A warrant, in the Indian corporate context, is a right granted by a company to a holder — typically an investor, a lender, or a strategic partner — to subscribe to equity shares at a predetermined price within a specified period. Unlike an ESOP, which is granted to employees and carries employment-based vesting conditions, a warrant is typically a standalone financial instrument whose fair value at the grant date drives accounting recognition. Under Ind AS 102, equity-settled share-based payments to non-employees must be measured at the fair value of the goods or services received, unless that fair value cannot be reliably estimated, in which case the fair value of the equity instrument granted is used as the reference. For investor warrants issued as part of a structured financing — common in Mumbai’s private credit and mezzanine financing market — the warrant is a component of a compound instrument, and its fair value at issuance must be bifurcated from the host debt instrument under Ind AS 32.

Option Pricing Models for Warrants and SARs — Black-Scholes, Binomial, and When to Use Each

The fair value of a warrant is determined using an option pricing model. The Black-Scholes model is the simplest and most widely applied, but it is appropriate only for European-style warrants — those exercisable only at expiry — with non-market vesting conditions and no path-dependency. For warrants with American-style exercise rights (exercisable at any time before expiry), or warrants with complex exercise triggers linked to performance milestones or financing events, a binomial lattice model or Monte Carlo simulation is more appropriate. The binomial model builds a price tree that models the underlying equity value at each time step, allowing early exercise to be captured at each node by comparing the immediate exercise value against the continuation value. The Monte Carlo simulation is used when the exercise condition is path-dependent — for example, when exercise is permitted only if the company achieves a revenue threshold or receives a specified external valuation in a subsequent funding round.

The key inputs to warrant valuation require particular care in the Indian private company context. The underlying equity value per share — which serves as the equivalent of the stock price in listed company option pricing — must be independently assessed by a registered valuer, since there is no market price. The expected volatility — which captures the range of outcomes for the underlying equity value — cannot be observed directly for unlisted companies, and must be estimated from a peer group of comparable listed companies, with careful consideration of the private company’s liquidity discount, capital structure differences, and stage of development. Using listed company volatility directly without adjustment for private company characteristics is one of the most common methodological errors in Indian warrant valuation, and it is one that sophisticated auditors at Big 4 firms will challenge during the Ind AS 102 review.

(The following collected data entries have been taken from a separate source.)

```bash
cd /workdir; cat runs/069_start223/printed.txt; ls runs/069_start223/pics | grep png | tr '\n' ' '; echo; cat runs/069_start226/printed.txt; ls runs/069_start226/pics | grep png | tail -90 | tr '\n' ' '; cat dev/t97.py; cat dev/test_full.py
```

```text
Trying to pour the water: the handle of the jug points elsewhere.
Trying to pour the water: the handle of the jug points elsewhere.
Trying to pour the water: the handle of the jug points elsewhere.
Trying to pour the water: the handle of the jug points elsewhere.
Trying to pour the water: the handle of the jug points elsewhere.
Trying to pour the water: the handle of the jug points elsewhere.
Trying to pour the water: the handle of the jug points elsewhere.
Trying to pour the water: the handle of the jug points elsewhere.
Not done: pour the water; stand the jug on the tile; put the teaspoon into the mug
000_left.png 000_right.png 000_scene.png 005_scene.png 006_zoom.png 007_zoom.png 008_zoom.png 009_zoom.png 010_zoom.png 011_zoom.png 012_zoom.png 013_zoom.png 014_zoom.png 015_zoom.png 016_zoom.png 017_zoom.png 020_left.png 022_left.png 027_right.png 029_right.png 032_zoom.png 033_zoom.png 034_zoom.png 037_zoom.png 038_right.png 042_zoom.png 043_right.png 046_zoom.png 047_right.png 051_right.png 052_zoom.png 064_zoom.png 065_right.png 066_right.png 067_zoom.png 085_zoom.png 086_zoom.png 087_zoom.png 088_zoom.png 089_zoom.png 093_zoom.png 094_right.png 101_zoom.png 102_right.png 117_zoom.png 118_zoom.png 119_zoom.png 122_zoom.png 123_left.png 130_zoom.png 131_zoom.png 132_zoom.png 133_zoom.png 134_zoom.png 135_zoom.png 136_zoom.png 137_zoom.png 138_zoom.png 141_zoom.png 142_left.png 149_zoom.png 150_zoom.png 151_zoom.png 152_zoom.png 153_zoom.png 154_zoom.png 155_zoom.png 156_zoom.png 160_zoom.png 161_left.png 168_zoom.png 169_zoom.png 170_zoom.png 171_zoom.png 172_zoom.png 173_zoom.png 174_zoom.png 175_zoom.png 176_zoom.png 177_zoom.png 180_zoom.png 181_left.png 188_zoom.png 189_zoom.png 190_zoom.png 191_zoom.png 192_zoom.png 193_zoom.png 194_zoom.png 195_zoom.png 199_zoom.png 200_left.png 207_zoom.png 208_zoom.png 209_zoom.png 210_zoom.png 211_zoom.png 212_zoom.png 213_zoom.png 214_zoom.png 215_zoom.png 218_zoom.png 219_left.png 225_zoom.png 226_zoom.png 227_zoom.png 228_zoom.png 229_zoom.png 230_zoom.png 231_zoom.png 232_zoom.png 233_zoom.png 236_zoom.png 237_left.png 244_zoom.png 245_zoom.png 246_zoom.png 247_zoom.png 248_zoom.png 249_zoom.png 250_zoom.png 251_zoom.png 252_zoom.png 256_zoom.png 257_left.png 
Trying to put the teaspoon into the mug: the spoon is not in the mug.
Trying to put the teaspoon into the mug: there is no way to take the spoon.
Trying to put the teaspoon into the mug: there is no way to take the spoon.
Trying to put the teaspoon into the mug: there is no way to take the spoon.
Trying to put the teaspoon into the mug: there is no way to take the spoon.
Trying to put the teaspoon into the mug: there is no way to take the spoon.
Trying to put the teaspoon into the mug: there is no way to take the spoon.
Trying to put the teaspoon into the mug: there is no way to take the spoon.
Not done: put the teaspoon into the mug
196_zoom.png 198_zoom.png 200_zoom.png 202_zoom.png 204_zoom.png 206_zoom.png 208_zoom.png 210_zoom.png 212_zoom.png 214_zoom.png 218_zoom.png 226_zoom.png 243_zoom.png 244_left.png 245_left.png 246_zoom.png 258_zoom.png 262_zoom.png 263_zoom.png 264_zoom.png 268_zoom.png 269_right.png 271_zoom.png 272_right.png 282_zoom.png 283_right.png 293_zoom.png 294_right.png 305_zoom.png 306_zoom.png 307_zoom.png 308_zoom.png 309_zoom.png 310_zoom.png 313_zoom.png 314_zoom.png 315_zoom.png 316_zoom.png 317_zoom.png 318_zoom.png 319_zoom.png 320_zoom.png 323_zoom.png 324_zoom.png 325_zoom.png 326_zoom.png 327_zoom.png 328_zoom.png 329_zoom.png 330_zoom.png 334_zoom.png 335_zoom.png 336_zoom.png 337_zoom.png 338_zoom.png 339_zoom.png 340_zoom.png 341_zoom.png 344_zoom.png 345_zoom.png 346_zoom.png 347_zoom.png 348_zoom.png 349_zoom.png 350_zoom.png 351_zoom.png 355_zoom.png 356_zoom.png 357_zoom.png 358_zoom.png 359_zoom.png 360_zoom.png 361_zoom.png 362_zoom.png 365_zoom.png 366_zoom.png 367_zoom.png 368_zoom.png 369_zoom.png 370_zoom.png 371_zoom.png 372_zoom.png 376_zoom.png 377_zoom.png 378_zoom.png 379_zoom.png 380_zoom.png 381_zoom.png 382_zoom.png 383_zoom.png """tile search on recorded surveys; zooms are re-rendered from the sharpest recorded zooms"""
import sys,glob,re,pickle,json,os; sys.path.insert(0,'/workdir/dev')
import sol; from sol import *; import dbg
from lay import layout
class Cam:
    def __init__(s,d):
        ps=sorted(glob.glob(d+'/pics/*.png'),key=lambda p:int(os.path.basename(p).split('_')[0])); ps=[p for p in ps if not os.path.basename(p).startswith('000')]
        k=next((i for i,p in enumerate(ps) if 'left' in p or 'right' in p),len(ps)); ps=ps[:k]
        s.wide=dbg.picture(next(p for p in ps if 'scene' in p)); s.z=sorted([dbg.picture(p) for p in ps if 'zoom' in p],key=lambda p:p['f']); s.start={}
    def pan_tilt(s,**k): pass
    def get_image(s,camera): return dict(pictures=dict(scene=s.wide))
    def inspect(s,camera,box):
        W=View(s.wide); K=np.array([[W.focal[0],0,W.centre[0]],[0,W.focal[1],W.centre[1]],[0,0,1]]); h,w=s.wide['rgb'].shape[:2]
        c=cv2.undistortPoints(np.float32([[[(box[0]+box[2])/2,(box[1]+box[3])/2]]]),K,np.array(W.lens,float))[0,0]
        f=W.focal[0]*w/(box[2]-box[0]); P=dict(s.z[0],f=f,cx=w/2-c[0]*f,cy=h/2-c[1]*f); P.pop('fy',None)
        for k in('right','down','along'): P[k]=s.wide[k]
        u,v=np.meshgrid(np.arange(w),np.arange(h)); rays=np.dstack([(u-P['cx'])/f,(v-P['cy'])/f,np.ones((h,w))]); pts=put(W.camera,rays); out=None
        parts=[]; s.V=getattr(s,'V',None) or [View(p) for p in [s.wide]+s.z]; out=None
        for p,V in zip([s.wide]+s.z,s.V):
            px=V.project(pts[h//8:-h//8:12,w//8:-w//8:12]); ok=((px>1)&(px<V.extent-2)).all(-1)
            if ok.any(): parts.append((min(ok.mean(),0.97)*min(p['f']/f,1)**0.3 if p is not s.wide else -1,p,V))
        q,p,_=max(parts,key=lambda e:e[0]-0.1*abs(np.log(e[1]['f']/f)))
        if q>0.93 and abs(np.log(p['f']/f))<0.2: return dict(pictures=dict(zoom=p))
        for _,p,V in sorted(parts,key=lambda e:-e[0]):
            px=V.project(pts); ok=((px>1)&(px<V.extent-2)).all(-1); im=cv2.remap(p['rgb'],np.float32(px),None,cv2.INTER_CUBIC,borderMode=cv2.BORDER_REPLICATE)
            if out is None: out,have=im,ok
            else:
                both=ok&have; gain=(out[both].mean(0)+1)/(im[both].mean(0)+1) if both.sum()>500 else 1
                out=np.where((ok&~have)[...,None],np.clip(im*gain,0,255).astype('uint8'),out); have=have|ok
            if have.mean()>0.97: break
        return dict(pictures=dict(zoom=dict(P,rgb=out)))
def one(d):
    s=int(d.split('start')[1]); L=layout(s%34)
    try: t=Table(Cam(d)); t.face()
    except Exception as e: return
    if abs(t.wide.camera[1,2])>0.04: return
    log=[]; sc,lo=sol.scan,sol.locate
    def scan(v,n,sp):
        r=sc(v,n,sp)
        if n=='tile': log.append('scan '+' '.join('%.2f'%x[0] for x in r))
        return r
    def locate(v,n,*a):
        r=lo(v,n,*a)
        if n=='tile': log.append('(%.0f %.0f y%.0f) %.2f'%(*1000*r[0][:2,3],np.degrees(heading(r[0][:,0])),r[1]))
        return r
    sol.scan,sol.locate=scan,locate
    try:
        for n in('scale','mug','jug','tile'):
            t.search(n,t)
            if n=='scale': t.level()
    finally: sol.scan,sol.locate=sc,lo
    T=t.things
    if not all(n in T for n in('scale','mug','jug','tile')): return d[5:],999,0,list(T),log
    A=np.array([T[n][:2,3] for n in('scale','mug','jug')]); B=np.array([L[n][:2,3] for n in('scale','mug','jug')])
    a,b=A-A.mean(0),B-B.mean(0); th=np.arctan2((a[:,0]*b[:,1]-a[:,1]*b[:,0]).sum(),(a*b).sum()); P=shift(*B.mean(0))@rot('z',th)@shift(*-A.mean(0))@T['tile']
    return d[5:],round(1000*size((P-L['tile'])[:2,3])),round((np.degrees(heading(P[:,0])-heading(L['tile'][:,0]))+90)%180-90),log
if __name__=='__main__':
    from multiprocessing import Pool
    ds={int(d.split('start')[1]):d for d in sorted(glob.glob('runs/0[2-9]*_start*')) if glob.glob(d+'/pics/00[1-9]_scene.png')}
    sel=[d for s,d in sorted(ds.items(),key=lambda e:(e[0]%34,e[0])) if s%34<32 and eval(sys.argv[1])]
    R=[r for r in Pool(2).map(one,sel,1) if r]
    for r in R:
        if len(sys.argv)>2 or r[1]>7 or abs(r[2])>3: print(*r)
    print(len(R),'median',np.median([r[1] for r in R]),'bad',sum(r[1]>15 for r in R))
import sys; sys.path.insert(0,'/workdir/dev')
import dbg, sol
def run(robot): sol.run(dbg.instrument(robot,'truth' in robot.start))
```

Stock Appreciation Rights are cash-settled share-based payments — the holder receives the appreciation in the company’s share value above the strike price in cash, rather than in shares. Under Ind AS 102, cash-settled SBPs are remeasured at fair value at each reporting date until the liability is settled, with changes in fair value recognised in profit or loss. This means that unlike equity-settled instruments — where the fair value is locked at grant date and the subsequent change in value does not affect reported profit — cash-settled SARs create mark-to-market P&L volatility that flows through every set of financial statements until the SAR is exercised or lapses. For Mumbai-based companies that have granted SARs to senior management as a performance retention tool — increasingly common in financial services, real estate, and infrastructure businesses — the accounting volatility generated by SAR remeasurement can be material, and its direction depends on how the underlying equity value moves. When equity value rises, SAR liability increases and a charge flows through P&L. When equity value falls, the reversal releases income. The registered valuer’s periodic equity valuation report is therefore a direct driver of reported profit or loss in every period — a responsibility that underscores why the analytical rigour of the equity valuation must match the financial reporting stakes involved.

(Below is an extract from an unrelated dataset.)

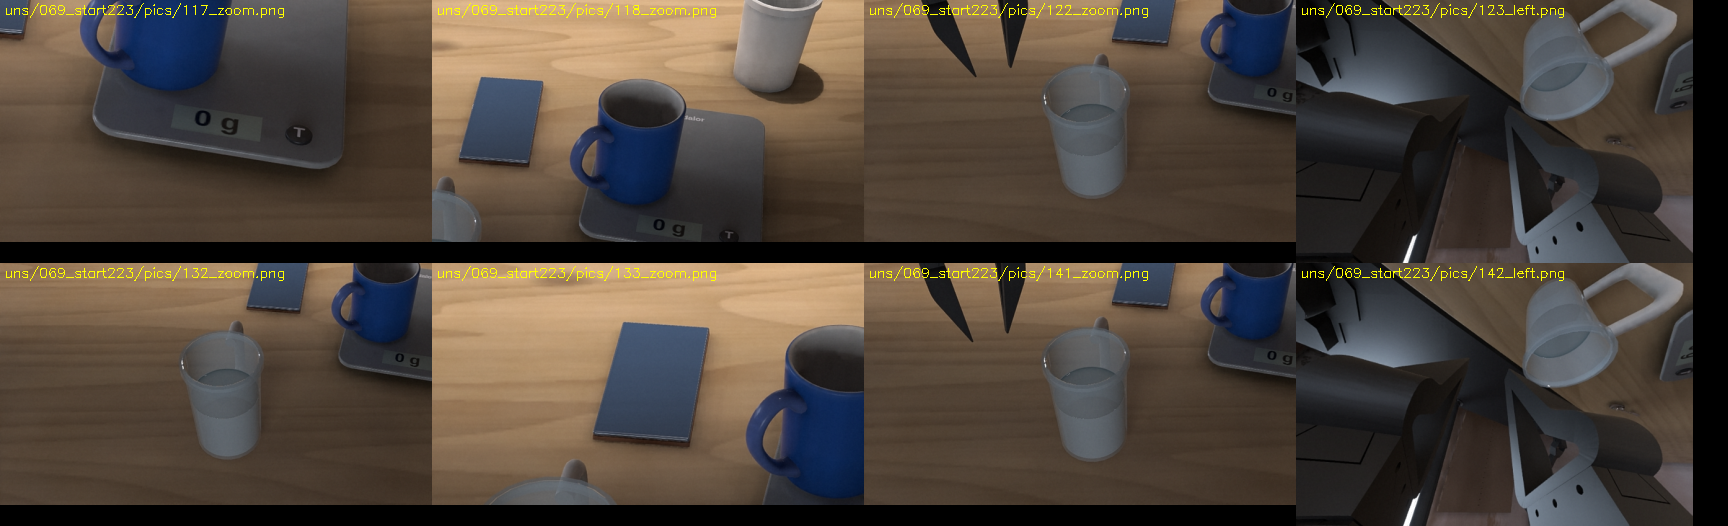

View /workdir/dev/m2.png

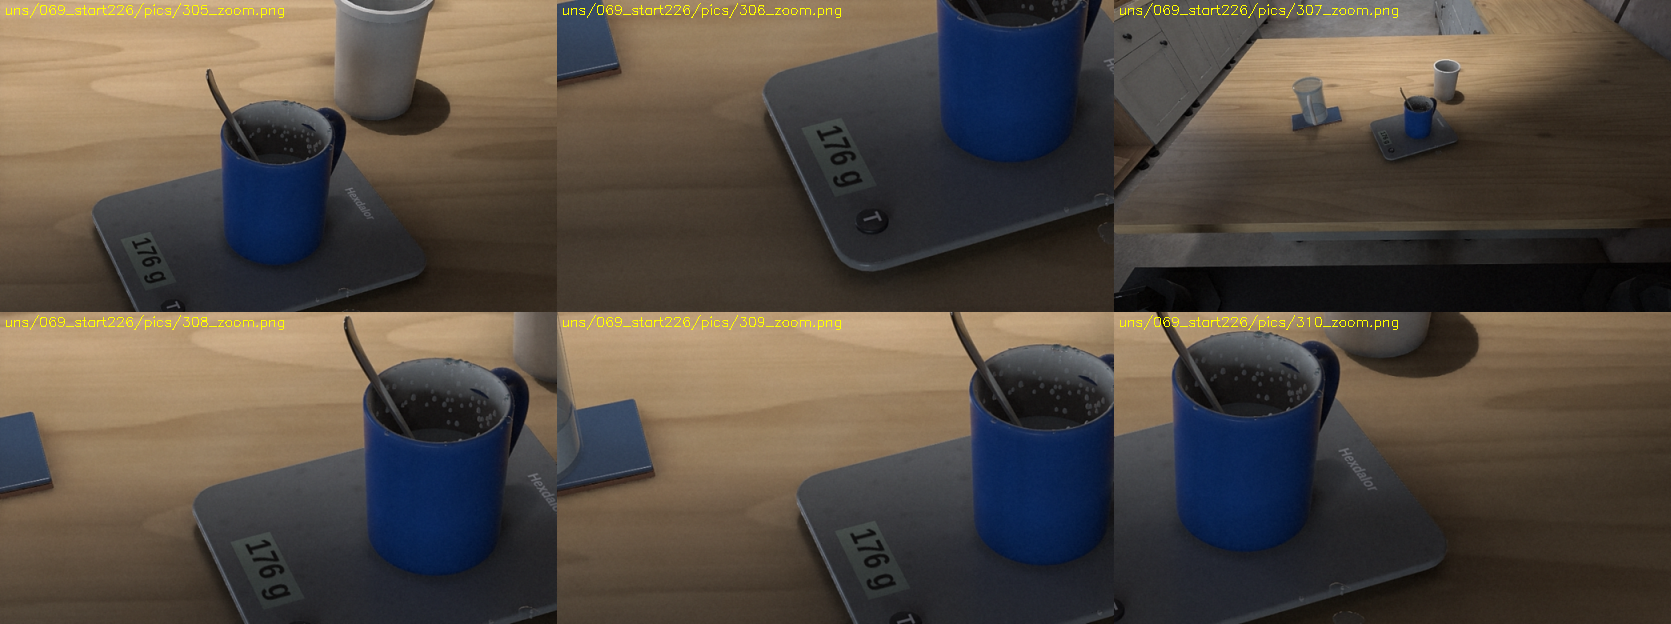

For non-market performance conditions — vesting tied to revenue targets, EBITDA thresholds, or headcount milestones — the Ind AS 102 accounting requires that the grant-date fair value be estimated assuming the performance condition will be met, and then the number of instruments expected to vest is adjusted at each reporting date based on the latest estimate of whether the condition will be satisfied. Market conditions — vesting tied to the company’s share price or total shareholder return — must be incorporated directly into the option pricing model at grant date using Monte Carlo simulation, and subsequent changes in the probability of achieving the market condition do not affect the cumulative expense recognised. This distinction between market and non-market conditions is one of the most technically nuanced aspects of Ind AS 102, and correctly distinguishing between the two determines whether the valuation is a one-time grant-date exercise or an ongoing probability-weighted assessment at each reporting date.

The treatment of market conditions in equity-settled share-based payments under Ind AS 102 is one of the more technically precise distinctions in the standard, with direct implications for how the valuation is performed and how the accounting expense is recognised. A market condition is a vesting condition that is linked to the market price of the company’s equity — for example, a condition that options vest only if the company’s share price exceeds a specified level, or if total shareholder return exceeds a benchmark index over the vesting period. Non-market conditions include time-based vesting, revenue targets, headcount milestones, and other performance metrics that do not directly reference the equity market price.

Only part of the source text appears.